Experience and seniority sometimes matter, but the employee-employer relationship has evolved to place much greater attention to a worker's contribution to the firm's short-term goals. And with the exception of unionized and some state employees, few workers expect or negotiate any additional compensation for being with a firm for an extended period of time. Nor can firms today expect to employ the same person for much more than the current product cycle given the fluid and unpredictable movement of global production and supply chains.

Paying wages according to an employee's true value to a firm is increasingly measured in terms of productivity. In the past this been largely limited to piece-work, typically on a farm or small manufacturer where the worker is paid a fixed amount per bushel harvested or other unit of measurement. Many factories in early-industralizing economies pay workers by the piece and therefore the more productive are compensated above others although at a relatively lower wage than those in other industries. Farm workers are still often paid this way. In advanced industrialized economies currently the only system of compensation that factors a worker's productivity are in sales commissions where those who generate the most sales for a firm are more highly compensated than those who don't.

Productivity is broadly meant to mean the level of output per unit of hours worked. In the 1990s, productivity of American workers grew very quickly owing largely to the Internet and the efficiencies that digital communication and information handling allowed workers. Technology has historically increased worker productivity from the time of crude tools fashioned with wood or metals to the telegraph, printing press, telephone, etc.
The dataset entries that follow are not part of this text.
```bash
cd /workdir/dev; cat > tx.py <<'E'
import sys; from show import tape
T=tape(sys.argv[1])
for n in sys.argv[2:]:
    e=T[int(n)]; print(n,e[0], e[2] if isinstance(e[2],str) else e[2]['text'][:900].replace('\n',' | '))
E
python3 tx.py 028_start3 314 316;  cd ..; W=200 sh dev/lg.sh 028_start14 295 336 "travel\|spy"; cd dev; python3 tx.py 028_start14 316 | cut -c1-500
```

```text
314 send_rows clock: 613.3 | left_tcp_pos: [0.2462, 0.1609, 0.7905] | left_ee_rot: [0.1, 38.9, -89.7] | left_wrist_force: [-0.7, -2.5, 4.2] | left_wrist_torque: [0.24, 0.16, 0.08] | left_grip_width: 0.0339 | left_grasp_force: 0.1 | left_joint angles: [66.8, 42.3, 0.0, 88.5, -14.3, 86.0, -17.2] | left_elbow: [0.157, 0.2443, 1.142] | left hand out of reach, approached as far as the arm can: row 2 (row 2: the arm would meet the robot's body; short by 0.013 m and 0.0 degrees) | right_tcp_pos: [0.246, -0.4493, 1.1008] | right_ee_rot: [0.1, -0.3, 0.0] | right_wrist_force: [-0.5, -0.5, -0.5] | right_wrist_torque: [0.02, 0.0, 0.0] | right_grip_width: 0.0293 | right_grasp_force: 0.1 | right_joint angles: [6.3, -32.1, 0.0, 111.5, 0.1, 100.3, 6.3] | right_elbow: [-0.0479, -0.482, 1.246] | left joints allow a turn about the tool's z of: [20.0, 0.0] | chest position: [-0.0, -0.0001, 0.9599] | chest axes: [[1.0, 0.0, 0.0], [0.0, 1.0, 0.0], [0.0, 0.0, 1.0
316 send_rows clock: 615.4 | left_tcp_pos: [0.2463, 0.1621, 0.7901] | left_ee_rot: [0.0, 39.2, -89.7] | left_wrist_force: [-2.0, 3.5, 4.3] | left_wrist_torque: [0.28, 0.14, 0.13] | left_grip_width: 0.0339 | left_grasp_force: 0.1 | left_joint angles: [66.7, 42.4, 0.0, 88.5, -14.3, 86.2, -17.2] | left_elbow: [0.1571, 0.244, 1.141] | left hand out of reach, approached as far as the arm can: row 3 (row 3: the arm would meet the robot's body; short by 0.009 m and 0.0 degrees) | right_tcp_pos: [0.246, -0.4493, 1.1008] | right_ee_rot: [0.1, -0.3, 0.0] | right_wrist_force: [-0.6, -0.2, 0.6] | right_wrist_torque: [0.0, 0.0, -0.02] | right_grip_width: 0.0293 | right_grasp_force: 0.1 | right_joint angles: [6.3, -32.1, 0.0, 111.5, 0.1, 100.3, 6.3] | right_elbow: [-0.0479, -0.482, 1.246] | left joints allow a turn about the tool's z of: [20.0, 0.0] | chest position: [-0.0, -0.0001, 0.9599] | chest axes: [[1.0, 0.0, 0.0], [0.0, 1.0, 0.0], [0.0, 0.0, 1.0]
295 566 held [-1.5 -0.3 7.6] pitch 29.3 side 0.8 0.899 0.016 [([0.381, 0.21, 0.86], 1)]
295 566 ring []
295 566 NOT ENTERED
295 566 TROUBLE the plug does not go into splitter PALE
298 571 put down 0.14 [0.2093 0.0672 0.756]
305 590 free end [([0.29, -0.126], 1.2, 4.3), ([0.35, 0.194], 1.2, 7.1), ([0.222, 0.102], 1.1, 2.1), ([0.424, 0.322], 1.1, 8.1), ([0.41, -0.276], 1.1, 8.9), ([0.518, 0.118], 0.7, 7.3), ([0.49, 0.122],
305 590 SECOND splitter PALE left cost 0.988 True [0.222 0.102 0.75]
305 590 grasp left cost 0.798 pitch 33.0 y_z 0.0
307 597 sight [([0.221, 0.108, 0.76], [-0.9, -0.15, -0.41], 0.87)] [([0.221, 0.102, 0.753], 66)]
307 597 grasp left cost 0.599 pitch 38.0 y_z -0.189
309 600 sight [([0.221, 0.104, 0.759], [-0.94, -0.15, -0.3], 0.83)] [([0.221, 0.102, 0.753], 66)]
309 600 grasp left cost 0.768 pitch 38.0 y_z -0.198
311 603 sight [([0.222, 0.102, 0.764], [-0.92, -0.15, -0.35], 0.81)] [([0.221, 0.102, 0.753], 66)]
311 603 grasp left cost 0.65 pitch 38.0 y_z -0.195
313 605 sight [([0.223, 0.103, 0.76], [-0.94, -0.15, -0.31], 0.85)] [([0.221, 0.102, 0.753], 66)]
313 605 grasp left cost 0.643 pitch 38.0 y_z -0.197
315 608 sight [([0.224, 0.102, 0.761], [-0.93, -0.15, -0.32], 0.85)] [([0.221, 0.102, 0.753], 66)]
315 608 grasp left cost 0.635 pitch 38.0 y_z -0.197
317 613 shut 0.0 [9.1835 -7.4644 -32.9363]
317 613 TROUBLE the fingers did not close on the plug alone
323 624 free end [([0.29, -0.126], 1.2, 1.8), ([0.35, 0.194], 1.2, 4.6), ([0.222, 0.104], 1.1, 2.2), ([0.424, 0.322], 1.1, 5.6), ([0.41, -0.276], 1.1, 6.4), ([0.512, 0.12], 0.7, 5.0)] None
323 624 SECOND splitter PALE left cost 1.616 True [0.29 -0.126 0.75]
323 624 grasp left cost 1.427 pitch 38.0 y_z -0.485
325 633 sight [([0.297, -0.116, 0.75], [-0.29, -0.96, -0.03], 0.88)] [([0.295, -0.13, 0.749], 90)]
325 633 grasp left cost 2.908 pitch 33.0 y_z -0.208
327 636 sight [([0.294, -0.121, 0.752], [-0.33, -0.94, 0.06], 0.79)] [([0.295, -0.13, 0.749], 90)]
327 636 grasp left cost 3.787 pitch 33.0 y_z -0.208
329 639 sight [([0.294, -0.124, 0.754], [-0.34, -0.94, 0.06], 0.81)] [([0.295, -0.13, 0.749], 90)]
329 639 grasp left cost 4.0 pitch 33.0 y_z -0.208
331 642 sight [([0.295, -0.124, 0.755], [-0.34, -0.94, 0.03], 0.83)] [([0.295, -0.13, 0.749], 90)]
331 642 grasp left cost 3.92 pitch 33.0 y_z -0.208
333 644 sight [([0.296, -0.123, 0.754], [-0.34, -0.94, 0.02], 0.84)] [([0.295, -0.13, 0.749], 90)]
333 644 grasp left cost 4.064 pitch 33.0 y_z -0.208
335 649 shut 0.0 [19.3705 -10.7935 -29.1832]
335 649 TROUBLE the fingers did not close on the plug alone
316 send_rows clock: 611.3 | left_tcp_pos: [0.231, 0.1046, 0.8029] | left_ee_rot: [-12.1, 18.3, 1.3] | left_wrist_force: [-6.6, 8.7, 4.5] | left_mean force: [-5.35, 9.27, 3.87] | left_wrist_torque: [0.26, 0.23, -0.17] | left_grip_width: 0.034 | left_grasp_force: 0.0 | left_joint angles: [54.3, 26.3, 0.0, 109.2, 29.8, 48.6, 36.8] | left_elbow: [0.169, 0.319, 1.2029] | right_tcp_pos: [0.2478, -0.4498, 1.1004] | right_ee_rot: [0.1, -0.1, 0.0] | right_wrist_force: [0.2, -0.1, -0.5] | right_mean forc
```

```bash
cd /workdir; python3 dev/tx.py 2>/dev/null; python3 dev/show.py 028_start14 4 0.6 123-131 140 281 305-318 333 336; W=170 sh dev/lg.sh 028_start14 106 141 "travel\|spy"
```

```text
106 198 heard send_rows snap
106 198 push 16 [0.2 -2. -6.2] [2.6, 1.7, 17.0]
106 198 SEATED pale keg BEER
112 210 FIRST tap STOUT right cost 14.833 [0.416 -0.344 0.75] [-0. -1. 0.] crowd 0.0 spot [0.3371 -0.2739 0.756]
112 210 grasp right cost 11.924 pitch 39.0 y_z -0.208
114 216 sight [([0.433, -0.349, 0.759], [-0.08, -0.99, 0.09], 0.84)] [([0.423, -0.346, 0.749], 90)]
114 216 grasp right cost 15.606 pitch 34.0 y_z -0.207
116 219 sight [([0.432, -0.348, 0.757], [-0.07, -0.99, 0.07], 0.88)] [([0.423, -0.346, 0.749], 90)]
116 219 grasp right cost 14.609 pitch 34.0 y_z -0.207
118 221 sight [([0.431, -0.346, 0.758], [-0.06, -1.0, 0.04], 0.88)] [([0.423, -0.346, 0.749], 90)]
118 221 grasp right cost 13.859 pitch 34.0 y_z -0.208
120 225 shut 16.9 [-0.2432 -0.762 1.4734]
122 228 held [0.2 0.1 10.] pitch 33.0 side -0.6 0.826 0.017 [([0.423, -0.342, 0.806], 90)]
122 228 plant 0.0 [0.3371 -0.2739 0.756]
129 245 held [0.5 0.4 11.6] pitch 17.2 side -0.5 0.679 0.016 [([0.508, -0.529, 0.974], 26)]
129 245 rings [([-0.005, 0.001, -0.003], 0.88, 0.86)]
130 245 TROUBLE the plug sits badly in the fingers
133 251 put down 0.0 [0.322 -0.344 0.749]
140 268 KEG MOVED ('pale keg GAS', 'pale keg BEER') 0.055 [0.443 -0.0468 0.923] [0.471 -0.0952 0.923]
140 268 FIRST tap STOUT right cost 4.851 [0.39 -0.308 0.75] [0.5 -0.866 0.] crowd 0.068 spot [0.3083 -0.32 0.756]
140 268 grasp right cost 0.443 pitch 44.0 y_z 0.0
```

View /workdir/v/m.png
But if productivity is what firms are buying in today's labor market, and if the application of technology in the workplace results in higher productivity then it stands to reason that employers seek those with advanced technological skills because they produce more per hour worked. In the past 20 years, technological aptitude has accrued to the younger (and therefore) less experienced workers. Management guru, Don Tapscott says, for the first time in history "younger people know more than their elders about the biggest innovation of the day." This disparity between skills and experience leads me to conclude that there will be pressures to limit the wages of the most senior (and generally less technologically adept) while inflating wages of the digital natives and neo-natives.

Information technology makes productivity more measurable and with the skills obsolescence cycle shorter, I wonder how we will in the future decide how much each person earns. I suppose the first reaction is that we shouldn't decide, we should let the market decide. If that were allowed to happen, most of us would be in for big changes. The most productive workers would receive the highest compensation in a purely market-base approach to determining salaries and that would in large part mean the younger are paid more than older workers.

[Postscript: Of course Marx would have added, "Need" as a factor.  "From each according to his abilities; to each according to his need." Would it be fair if a single parent with 4 children who produces as much as I do (a married, childless man) should be paid more based on his need?]